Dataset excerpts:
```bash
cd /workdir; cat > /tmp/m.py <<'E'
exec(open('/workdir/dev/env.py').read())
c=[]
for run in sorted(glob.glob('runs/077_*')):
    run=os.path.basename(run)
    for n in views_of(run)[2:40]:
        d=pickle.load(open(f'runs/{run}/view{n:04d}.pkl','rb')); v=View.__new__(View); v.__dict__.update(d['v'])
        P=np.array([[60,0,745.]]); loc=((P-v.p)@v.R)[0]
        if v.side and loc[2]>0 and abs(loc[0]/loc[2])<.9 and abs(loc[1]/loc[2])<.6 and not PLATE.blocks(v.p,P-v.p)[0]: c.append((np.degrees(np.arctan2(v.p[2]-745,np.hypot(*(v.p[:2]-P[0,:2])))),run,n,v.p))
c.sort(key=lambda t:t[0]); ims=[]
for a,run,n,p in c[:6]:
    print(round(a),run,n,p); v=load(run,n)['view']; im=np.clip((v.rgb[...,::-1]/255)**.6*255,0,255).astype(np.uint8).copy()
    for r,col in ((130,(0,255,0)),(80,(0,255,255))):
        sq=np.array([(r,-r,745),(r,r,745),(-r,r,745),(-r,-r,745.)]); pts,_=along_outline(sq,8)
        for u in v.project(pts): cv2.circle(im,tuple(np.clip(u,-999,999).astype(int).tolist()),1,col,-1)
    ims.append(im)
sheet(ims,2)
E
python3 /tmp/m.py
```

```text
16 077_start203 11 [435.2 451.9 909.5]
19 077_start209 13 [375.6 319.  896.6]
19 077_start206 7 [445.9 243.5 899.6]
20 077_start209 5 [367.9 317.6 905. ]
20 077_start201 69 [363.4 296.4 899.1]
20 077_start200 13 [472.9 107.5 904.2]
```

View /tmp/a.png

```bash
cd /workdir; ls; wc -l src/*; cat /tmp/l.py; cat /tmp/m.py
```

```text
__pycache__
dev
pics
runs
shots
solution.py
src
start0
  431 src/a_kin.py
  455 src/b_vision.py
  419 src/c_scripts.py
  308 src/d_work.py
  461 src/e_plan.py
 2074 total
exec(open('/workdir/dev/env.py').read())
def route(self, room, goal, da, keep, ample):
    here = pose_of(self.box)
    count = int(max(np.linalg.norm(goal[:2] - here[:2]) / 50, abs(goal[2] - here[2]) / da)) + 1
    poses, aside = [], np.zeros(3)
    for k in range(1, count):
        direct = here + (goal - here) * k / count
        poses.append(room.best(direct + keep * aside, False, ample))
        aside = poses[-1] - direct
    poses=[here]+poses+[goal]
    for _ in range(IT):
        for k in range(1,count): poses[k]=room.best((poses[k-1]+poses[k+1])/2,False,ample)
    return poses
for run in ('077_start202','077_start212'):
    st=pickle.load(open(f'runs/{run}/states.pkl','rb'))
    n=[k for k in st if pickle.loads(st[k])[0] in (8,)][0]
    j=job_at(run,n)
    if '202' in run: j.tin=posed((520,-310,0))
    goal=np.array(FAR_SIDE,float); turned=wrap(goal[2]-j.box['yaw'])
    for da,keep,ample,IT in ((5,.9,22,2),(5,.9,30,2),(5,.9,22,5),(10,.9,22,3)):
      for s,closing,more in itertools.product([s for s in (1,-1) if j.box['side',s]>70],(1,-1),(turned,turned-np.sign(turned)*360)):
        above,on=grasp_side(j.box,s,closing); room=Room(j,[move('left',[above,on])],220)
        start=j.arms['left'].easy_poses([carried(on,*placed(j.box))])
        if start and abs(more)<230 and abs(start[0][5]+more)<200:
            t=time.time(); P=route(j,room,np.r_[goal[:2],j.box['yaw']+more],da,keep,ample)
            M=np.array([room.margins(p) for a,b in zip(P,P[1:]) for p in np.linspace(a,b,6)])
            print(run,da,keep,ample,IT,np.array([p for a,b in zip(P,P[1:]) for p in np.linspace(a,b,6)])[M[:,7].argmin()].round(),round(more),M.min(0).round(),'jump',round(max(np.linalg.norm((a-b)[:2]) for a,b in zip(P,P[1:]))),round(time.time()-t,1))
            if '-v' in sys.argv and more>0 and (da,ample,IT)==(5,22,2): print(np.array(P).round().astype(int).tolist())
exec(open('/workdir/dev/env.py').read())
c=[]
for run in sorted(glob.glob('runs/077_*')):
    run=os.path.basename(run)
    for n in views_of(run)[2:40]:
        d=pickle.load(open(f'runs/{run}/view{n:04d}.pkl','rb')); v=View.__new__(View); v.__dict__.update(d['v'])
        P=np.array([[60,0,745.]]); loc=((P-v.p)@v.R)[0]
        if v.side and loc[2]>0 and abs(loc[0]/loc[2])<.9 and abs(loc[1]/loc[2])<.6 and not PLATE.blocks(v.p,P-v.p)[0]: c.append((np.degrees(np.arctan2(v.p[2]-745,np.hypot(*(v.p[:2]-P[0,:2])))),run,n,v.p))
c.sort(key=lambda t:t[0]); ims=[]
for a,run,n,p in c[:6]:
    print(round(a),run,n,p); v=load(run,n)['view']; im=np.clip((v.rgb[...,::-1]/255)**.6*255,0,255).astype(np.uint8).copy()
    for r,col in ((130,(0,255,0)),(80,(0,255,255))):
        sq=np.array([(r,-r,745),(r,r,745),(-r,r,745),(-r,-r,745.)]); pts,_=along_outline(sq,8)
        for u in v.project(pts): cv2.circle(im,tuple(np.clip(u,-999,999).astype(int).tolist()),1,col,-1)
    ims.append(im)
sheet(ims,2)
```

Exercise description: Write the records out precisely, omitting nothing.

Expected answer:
```bash
cd /workdir; cat > /tmp/m.py <<'E'
exec(open('/workdir/dev/env.py').read())
c=[]
for run in sorted(glob.glob('runs/077_*')):
    run=os.path.basename(run)
    for n in views_of(run)[2:40]:
        d=pickle.load(open(f'runs/{run}/view{n:04d}.pkl','rb')); v=View.__new__(View); v.__dict__.update(d['v'])
        P=np.array([[60,0,745.]]); loc=((P-v.p)@v.R)[0]
        if v.side and loc[2]>0 and abs(loc[0]/loc[2])<.9 and abs(loc[1]/loc[2])<.6 and not PLATE.blocks(v.p,P-v.p)[0]: c.append((np.degrees(np.arctan2(v.p[2]-745,np.hypot(*(v.p[:2]-P[0,:2])))),run,n,v.p))
c.sort(key=lambda t:t[0]); ims=[]
for a,run,n,p in c[:6]:
    print(round(a),run,n,p); v=load(run,n)['view']; im=np.clip((v.rgb[...,::-1]/255)**.6*255,0,255).astype(np.uint8).copy()
    for r,col in ((130,(0,255,0)),(80,(0,255,255))):
        sq=np.array([(r,-r,745),(r,r,745),(-r,r,745),(-r,-r,745.)]); pts,_=along_outline(sq,8)
        for u in v.project(pts): cv2.circle(im,tuple(np.clip(u,-999,999).astype(int).tolist()),1,col,-1)
    ims.append(im)
sheet(ims,2)
E
python3 /tmp/m.py
```

```text
16 077_start203 11 [435.2 451.9 909.5]
19 077_start209 13 [375.6 319.  896.6]
19 077_start206 7 [445.9 243.5 899.6]
20 077_start209 5 [367.9 317.6 905. ]
20 077_start201 69 [363.4 296.4 899.1]
20 077_start200 13 [472.9 107.5 904.2]
```

View /tmp/a.png

```bash
cd /workdir; ls; wc -l src/*; cat /tmp/l.py; cat /tmp/m.py
```

```text
__pycache__
dev
pics
runs
shots
solution.py
src
start0
  431 src/a_kin.py
  455 src/b_vision.py
  419 src/c_scripts.py
  308 src/d_work.py
  461 src/e_plan.py
 2074 total
exec(open('/workdir/dev/env.py').read())
def route(self, room, goal, da, keep, ample):
    here = pose_of(self.box)
    count = int(max(np.linalg.norm(goal[:2] - here[:2]) / 50, abs(goal[2] - here[2]) / da)) + 1
    poses, aside = [], np.zeros(3)
    for k in range(1, count):
        direct = here + (goal - here) * k / count
        poses.append(room.best(direct + keep * aside, False, ample))
        aside = poses[-1] - direct
    poses=[here]+poses+[goal]
    for _ in range(IT):
        for k in range(1,count): poses[k]=room.best((poses[k-1]+poses[k+1])/2,False,ample)
    return poses
for run in ('077_start202','077_start212'):
    st=pickle.load(open(f'runs/{run}/states.pkl','rb'))
    n=[k for k in st if pickle.loads(st[k])[0] in (8,)][0]
    j=job_at(run,n)
    if '202' in run: j.tin=posed((520,-310,0))
    goal=np.array(FAR_SIDE,float); turned=wrap(goal[2]-j.box['yaw'])
    for da,keep,ample,IT in ((5,.9,22,2),(5,.9,30,2),(5,.9,22,5),(10,.9,22,3)):
      for s,closing,more in itertools.product([s for s in (1,-1) if j.box['side',s]>70],(1,-1),(turned,turned-np.sign(turned)*360)):
        above,on=grasp_side(j.box,s,closing); room=Room(j,[move('left',[above,on])],220)
        start=j.arms['left'].easy_poses([carried(on,*placed(j.box))])
        if start and abs(more)<230 and abs(start[0][5]+more)<200:
            t=time.time(); P=route(j,room,np.r_[goal[:2],j.box['yaw']+more],da,keep,ample)
            M=np.array([room.margins(p) for a,b in zip(P,P[1:]) for p in np.linspace(a,b,6)])
            print(run,da,keep,ample,IT,np.array([p for a,b in zip(P,P[1:]) for p in np.linspace(a,b,6)])[M[:,7].argmin()].round(),round(more),M.min(0).round(),'jump',round(max(np.linalg.norm((a-b)[:2]) for a,b in zip(P,P[1:]))),round(time.time()-t,1))
            if '-v' in sys.argv and more>0 and (da,ample,IT)==(5,22,2): print(np.array(P).round().astype(int).tolist())
exec(open('/workdir/dev/env.py').read())
c=[]
for run in sorted(glob.glob('runs/077_*')):
    run=os.path.basename(run)
    for n in views_of(run)[2:40]:
        d=pickle.load(open(f'runs/{run}/view{n:04d}.pkl','rb')); v=View.__new__(View); v.__dict__.update(d['v'])
        P=np.array([[60,0,745.]]); loc=((P-v.p)@v.R)[0]
        if v.side and loc[2]>0 and abs(loc[0]/loc[2])<.9 and abs(loc[1]/loc[2])<.6 and not PLATE.blocks(v.p,P-v.p)[0]: c.append((np.degrees(np.arctan2(v.p[2]-745,np.hypot(*(v.p[:2]-P[0,:2])))),run,n,v.p))
c.sort(key=lambda t:t[0]); ims=[]
for a,run,n,p in c[:6]:
    print(round(a),run,n,p); v=load(run,n)['view']; im=np.clip((v.rgb[...,::-1]/255)**.6*255,0,255).astype(np.uint8).copy()
    for r,col in ((130,(0,255,0)),(80,(0,255,255))):
        sq=np.array([(r,-r,745),(r,r,745),(-r,r,745),(-r,-r,745.)]); pts,_=along_outline(sq,8)
        for u in v.project(pts): cv2.circle(im,tuple(np.clip(u,-999,999).astype(int).tolist()),1,col,-1)
    ims.append(im)
sheet(ims,2)
```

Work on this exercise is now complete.